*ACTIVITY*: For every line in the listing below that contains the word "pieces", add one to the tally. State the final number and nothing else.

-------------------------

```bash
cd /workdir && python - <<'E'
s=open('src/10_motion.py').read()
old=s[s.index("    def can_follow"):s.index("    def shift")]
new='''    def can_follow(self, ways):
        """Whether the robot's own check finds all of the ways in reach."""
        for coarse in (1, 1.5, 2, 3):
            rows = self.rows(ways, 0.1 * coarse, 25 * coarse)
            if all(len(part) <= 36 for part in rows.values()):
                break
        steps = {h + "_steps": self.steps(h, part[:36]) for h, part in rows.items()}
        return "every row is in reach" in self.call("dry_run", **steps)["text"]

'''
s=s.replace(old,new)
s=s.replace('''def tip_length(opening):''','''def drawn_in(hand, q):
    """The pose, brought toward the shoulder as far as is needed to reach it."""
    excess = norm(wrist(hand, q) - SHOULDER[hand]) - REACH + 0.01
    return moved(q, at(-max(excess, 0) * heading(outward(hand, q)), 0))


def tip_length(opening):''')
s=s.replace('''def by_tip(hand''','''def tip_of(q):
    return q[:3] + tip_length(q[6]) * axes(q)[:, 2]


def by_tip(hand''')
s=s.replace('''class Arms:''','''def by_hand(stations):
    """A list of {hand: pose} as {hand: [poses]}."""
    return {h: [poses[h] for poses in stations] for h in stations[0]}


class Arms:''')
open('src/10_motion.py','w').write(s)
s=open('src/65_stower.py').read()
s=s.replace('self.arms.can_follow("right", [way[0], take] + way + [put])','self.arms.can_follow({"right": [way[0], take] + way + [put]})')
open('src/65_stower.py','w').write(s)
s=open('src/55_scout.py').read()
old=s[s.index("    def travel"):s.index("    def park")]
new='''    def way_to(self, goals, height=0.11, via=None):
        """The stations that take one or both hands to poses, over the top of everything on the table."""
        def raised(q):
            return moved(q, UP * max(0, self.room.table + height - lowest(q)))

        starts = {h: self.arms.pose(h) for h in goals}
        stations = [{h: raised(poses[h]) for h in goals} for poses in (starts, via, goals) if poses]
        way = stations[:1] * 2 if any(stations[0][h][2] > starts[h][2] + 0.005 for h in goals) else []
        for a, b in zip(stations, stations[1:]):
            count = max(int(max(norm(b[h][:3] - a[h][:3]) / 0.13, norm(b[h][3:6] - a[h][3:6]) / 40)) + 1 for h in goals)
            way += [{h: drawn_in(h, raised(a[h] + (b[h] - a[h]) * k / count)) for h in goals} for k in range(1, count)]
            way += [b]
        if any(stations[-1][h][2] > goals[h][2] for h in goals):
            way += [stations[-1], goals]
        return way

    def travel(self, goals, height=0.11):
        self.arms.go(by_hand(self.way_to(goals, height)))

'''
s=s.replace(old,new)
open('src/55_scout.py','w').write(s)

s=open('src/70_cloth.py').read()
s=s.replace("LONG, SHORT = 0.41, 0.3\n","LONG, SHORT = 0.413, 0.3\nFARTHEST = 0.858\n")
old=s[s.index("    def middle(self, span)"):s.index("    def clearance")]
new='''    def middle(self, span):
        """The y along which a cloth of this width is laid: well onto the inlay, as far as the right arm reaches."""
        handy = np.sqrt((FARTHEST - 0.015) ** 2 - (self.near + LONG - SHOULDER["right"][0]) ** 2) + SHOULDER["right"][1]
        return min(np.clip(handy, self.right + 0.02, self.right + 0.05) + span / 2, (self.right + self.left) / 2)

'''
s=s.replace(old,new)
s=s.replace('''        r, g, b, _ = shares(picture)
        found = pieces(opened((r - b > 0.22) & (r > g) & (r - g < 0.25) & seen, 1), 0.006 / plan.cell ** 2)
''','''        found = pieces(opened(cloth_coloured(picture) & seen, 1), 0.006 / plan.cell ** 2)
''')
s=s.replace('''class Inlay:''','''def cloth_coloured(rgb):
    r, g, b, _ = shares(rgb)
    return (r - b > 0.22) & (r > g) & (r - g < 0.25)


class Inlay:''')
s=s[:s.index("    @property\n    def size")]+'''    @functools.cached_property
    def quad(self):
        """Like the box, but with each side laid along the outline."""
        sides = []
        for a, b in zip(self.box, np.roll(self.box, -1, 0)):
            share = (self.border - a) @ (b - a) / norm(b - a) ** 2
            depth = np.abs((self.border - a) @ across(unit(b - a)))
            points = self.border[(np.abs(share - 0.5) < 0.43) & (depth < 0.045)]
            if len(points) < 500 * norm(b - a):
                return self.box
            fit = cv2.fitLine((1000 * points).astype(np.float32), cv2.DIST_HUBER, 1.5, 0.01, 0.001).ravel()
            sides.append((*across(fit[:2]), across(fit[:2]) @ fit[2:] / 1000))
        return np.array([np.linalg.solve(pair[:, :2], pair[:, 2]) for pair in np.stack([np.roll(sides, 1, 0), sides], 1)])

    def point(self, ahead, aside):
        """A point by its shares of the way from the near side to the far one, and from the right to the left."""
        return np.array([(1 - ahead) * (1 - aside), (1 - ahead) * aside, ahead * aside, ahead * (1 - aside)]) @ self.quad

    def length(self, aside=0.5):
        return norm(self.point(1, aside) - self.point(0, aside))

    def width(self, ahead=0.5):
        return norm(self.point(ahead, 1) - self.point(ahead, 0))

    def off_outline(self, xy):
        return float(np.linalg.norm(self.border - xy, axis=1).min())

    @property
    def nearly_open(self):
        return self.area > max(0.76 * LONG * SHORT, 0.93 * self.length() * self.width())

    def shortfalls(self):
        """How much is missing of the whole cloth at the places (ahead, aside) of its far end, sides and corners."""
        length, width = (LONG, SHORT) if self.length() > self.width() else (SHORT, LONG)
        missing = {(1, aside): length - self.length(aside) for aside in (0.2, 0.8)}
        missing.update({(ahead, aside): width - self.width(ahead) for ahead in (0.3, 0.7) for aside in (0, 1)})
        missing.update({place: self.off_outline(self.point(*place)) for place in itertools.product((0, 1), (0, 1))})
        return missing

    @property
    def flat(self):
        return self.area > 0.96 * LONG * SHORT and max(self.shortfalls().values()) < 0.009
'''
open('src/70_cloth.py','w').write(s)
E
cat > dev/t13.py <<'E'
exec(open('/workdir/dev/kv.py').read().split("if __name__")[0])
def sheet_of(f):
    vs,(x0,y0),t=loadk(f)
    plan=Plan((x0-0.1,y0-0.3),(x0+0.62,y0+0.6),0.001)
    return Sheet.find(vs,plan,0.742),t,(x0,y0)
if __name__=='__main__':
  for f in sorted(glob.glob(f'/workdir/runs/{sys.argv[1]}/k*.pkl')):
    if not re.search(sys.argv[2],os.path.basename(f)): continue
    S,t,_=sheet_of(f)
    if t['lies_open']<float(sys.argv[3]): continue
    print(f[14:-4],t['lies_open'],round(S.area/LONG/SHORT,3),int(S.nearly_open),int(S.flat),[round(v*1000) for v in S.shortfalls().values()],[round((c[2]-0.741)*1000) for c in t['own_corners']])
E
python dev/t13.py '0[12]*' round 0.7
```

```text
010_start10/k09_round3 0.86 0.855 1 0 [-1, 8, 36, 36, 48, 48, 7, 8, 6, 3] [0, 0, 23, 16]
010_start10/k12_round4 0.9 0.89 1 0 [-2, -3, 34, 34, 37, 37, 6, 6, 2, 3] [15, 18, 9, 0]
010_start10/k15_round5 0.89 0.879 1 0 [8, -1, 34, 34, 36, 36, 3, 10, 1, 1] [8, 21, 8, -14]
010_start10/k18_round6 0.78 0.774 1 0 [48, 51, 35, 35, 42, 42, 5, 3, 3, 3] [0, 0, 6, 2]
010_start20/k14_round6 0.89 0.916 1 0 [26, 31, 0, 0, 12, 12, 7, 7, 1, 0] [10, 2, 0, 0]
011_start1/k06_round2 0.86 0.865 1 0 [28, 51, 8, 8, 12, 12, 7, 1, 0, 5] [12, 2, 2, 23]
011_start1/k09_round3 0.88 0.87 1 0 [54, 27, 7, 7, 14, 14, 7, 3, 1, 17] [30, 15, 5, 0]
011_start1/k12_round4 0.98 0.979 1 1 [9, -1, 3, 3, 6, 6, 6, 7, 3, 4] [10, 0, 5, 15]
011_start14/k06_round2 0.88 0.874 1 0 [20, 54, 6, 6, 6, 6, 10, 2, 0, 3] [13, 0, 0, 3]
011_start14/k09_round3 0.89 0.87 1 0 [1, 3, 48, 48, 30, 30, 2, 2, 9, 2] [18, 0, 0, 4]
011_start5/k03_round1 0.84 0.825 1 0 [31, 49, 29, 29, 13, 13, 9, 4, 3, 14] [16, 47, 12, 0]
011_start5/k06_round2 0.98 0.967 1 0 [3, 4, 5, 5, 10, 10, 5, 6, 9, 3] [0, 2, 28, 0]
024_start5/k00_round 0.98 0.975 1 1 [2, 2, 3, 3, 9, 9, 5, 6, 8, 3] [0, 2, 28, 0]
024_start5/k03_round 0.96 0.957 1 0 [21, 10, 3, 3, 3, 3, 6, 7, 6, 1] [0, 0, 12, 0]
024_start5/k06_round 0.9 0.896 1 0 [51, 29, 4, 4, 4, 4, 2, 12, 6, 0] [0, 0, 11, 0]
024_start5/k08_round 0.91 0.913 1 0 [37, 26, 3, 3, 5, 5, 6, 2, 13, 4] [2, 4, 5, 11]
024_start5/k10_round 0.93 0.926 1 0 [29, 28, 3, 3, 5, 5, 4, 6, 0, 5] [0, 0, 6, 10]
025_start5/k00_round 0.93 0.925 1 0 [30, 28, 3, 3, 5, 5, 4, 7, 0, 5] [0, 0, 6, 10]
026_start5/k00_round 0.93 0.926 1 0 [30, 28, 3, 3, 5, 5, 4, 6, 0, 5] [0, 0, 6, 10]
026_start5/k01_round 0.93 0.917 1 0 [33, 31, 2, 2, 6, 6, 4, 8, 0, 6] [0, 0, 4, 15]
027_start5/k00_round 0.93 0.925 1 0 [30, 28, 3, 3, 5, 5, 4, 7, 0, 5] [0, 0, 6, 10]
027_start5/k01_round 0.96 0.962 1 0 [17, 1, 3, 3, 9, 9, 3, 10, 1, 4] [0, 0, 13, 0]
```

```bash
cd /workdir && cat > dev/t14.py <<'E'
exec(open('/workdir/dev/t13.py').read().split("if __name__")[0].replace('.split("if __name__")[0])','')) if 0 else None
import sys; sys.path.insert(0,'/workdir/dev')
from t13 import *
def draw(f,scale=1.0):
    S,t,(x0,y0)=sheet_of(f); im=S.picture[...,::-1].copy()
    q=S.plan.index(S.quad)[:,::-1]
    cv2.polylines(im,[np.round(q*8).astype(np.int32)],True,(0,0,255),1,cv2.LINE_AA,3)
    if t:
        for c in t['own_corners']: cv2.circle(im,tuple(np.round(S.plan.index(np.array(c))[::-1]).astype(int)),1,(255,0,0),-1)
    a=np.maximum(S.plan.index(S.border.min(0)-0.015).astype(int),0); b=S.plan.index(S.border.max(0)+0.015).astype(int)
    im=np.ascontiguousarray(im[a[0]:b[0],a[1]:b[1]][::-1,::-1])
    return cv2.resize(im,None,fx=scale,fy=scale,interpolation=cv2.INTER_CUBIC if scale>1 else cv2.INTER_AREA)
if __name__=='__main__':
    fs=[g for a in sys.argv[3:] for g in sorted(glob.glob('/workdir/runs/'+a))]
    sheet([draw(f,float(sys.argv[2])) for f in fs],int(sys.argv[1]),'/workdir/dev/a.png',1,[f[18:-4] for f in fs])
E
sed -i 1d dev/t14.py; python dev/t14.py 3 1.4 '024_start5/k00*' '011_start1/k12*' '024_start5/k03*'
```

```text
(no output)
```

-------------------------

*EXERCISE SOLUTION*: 2